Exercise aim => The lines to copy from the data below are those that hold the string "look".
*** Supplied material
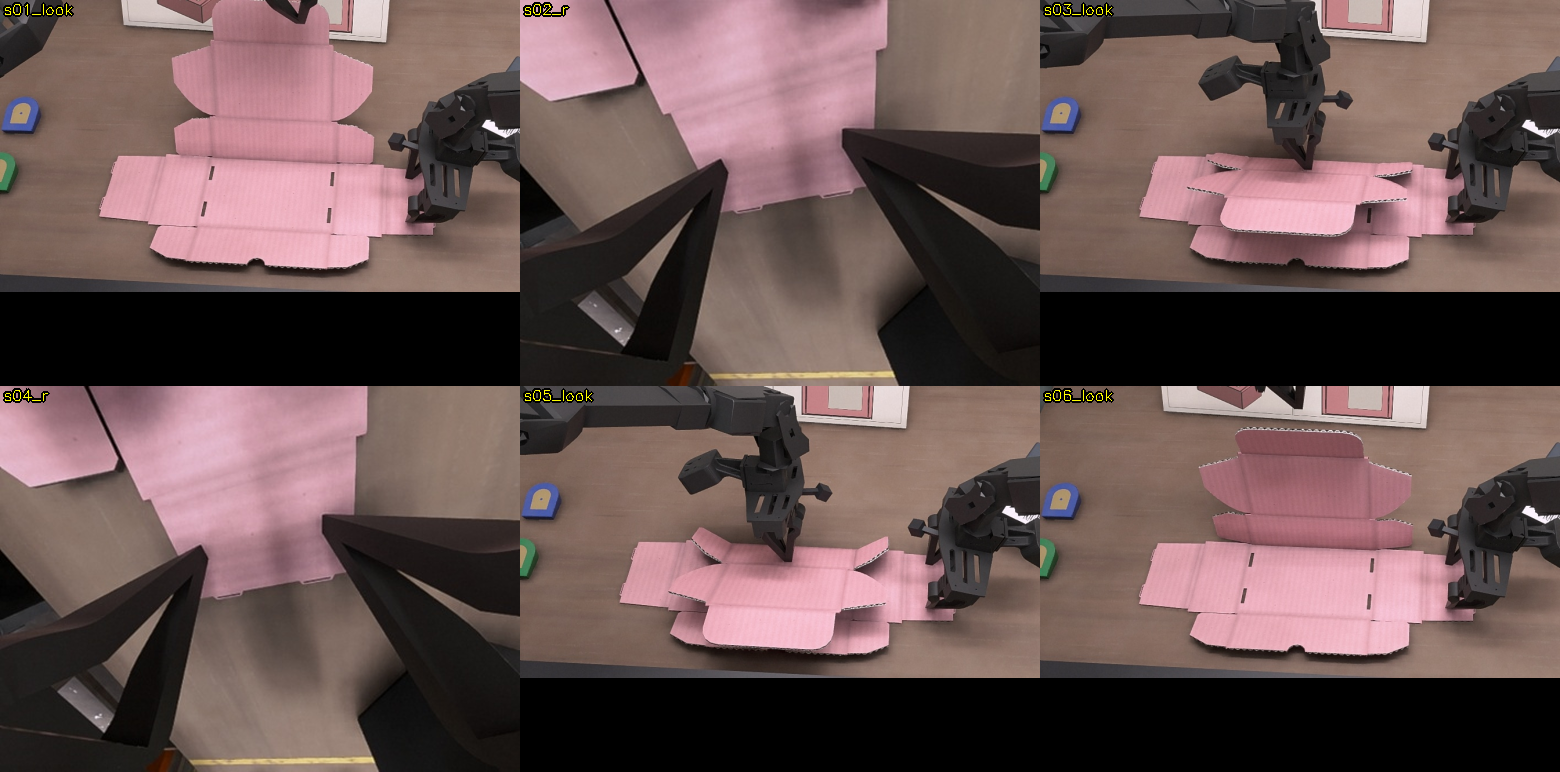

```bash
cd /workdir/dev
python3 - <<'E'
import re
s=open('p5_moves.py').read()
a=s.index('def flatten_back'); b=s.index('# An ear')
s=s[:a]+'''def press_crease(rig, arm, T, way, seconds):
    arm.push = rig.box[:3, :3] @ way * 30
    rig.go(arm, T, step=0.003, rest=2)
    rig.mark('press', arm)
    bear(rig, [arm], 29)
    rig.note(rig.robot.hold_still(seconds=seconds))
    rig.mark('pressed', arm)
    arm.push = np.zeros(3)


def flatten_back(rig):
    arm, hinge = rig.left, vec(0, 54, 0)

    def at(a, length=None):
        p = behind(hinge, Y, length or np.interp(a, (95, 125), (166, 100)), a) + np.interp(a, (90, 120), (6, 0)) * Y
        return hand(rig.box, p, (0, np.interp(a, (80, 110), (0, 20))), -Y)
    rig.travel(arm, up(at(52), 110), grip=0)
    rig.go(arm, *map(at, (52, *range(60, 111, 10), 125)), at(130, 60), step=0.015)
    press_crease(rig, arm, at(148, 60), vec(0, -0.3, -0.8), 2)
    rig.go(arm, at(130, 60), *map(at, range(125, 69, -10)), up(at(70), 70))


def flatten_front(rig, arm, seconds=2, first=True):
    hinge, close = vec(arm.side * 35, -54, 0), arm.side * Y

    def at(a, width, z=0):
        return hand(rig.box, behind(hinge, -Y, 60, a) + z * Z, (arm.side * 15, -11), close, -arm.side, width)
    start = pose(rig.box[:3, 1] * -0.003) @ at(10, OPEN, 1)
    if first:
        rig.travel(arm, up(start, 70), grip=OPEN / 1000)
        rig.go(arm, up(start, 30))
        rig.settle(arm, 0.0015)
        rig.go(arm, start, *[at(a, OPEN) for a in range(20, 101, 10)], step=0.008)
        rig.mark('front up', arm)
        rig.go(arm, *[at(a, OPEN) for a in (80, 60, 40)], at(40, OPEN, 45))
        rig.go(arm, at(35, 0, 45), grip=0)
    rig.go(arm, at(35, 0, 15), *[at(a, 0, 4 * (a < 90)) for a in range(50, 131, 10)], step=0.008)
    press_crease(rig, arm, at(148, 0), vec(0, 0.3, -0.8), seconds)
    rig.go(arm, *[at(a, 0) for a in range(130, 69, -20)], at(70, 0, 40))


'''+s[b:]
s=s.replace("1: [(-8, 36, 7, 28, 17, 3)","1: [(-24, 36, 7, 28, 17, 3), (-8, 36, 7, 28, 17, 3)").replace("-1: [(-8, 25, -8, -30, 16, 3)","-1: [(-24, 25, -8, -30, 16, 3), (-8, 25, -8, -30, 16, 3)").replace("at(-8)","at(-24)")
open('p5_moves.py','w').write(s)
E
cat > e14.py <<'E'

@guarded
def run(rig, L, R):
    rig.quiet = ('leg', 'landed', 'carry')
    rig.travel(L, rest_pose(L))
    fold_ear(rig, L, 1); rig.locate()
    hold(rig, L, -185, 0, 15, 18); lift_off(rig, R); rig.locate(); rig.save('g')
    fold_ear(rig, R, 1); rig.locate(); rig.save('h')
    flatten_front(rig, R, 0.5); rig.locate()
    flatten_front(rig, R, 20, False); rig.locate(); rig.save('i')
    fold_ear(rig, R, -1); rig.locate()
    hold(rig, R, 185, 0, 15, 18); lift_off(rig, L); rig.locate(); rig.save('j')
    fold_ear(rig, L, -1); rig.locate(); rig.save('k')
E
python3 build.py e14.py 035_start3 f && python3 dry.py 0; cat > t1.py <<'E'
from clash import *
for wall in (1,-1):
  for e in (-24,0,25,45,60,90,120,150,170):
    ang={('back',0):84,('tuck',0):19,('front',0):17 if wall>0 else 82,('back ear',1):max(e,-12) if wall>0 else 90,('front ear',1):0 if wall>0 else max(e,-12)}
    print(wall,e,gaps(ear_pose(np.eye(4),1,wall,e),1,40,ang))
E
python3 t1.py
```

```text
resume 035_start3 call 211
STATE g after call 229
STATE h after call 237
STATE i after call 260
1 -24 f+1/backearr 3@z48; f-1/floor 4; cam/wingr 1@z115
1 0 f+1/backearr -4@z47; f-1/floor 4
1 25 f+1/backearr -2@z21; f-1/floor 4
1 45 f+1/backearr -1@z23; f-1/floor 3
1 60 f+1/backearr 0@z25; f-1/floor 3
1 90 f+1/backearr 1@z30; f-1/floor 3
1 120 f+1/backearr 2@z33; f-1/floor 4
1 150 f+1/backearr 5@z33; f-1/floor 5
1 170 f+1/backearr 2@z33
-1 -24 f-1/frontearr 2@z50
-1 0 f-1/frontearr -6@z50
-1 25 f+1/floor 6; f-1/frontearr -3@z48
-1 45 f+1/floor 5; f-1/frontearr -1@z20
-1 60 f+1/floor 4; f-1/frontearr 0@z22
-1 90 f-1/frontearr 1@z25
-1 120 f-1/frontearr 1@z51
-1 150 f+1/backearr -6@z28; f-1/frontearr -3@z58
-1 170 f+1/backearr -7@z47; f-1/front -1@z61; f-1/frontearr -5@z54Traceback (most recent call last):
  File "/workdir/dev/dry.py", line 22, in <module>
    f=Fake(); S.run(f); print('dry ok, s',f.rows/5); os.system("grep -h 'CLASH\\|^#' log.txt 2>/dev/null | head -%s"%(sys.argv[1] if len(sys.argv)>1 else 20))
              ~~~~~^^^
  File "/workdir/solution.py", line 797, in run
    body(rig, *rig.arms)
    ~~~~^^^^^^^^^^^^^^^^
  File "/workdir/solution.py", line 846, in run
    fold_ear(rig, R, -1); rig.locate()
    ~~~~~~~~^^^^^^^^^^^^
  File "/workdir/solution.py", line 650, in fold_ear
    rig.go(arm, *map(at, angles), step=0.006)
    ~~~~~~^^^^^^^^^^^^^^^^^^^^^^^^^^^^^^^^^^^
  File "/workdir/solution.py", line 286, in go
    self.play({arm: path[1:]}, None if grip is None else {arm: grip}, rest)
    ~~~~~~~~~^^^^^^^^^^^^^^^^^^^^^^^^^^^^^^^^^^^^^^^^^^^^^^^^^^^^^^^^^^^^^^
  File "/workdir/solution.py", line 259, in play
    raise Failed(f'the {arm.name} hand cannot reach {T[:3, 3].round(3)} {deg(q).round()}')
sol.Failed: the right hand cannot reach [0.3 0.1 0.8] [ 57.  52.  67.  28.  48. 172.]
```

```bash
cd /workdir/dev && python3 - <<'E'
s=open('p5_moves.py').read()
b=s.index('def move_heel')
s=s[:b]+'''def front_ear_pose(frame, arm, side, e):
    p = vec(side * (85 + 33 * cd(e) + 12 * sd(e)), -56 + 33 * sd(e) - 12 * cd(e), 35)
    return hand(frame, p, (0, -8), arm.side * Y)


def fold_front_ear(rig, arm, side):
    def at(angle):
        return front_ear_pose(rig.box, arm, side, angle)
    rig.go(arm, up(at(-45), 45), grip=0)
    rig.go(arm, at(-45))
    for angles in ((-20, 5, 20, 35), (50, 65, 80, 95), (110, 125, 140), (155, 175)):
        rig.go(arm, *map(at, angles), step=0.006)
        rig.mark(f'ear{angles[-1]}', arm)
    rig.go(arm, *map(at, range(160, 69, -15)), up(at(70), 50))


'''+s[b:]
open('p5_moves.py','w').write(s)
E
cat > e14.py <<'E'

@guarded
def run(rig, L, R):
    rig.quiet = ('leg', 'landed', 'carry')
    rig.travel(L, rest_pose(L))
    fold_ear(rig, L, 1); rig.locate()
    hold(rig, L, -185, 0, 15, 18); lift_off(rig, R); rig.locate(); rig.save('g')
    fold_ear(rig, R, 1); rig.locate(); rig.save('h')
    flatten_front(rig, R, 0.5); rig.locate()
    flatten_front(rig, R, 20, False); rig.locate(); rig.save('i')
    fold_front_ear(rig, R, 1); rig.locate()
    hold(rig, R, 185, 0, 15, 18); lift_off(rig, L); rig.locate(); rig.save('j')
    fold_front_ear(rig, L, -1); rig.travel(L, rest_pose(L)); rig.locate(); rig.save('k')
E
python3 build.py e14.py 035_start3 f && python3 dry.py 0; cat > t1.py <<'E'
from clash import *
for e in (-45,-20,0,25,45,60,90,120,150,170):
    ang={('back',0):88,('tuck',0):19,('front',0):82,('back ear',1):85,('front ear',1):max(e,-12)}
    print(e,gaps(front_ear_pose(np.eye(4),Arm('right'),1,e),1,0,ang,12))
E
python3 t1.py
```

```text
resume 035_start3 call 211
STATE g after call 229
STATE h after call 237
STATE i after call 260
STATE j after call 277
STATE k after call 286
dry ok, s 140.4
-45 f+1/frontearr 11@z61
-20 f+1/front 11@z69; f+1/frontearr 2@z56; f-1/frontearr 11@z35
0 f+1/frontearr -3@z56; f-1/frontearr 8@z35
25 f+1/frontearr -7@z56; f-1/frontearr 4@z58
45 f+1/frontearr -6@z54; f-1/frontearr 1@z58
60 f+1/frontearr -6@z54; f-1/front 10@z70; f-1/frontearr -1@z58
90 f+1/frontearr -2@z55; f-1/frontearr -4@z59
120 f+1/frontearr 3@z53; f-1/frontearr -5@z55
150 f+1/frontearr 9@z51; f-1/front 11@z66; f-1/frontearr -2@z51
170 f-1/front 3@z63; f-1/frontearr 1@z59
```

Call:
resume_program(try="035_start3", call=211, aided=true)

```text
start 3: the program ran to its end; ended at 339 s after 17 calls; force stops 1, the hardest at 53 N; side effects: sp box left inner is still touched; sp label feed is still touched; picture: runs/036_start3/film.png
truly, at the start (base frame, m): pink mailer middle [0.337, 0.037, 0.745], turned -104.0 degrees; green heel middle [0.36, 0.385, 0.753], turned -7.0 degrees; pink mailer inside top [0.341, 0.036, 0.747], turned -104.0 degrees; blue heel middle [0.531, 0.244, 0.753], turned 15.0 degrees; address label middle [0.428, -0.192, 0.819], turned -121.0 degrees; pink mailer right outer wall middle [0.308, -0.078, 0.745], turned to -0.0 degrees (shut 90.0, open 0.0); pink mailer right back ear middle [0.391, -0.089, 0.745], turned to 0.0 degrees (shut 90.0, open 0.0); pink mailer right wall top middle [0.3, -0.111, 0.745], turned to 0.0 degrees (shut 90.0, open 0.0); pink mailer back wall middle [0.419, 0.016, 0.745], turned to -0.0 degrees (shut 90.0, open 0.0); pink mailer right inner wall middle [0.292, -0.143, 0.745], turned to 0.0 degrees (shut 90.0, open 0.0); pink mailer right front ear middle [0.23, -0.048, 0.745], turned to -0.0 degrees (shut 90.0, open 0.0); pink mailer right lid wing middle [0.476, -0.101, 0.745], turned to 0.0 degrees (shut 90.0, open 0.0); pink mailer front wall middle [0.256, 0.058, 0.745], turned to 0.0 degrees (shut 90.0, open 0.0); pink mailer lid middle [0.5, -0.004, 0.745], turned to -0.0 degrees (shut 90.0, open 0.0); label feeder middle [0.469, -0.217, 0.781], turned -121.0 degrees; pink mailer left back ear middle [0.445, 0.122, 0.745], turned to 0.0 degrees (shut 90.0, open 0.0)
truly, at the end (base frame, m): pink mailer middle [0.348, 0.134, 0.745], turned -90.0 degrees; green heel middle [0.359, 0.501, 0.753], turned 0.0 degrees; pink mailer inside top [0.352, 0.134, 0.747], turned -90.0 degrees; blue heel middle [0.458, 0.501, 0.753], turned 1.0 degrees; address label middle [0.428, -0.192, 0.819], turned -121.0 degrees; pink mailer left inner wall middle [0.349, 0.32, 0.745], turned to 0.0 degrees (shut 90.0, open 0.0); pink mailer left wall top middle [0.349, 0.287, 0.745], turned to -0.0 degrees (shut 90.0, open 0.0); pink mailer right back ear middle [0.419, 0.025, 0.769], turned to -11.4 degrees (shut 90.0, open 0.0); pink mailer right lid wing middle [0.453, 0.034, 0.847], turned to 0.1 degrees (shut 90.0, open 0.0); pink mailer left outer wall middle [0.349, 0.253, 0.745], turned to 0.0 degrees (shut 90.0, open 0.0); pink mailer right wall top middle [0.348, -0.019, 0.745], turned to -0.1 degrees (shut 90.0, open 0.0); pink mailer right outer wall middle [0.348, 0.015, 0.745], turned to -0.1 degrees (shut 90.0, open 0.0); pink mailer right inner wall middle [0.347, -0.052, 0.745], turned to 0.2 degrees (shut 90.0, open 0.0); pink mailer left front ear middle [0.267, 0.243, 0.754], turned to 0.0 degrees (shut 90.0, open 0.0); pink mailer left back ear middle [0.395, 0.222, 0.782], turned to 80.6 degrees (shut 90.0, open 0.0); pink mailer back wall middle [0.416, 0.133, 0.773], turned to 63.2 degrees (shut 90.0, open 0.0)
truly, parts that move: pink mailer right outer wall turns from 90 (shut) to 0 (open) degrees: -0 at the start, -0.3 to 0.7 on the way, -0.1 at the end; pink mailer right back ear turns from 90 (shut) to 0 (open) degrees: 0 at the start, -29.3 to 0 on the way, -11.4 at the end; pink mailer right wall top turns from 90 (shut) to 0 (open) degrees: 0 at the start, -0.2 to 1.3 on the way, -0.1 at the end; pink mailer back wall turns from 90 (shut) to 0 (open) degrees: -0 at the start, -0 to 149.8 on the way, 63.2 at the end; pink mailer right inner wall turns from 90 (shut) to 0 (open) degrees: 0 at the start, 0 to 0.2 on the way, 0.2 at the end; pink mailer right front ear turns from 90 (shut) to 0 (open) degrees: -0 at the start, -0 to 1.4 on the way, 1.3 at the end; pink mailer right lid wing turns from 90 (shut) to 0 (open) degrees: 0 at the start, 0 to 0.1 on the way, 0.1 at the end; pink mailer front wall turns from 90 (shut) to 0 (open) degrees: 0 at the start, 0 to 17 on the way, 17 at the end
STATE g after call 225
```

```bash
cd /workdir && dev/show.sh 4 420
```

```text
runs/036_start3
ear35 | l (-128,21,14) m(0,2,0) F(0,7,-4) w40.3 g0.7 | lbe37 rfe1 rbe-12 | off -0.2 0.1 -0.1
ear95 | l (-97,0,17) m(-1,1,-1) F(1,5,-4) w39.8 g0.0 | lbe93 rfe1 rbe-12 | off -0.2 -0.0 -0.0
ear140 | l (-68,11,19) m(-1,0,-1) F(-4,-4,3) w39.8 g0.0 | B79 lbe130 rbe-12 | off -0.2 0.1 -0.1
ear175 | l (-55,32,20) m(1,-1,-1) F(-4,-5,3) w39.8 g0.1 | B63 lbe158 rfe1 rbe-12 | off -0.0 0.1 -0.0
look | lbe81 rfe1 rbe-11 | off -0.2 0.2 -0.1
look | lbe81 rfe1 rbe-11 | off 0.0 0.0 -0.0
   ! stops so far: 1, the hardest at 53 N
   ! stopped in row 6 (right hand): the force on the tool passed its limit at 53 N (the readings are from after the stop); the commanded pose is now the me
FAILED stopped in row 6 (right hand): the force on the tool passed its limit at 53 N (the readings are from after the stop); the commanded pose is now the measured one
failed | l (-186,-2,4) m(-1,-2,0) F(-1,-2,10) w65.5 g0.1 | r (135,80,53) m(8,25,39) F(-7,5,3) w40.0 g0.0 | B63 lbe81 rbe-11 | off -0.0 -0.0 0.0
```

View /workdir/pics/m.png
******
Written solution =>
look | lbe81 rfe1 rbe-11 | off -0.2 0.2 -0.1
look | lbe81 rfe1 rbe-11 | off 0.0 0.0 -0.0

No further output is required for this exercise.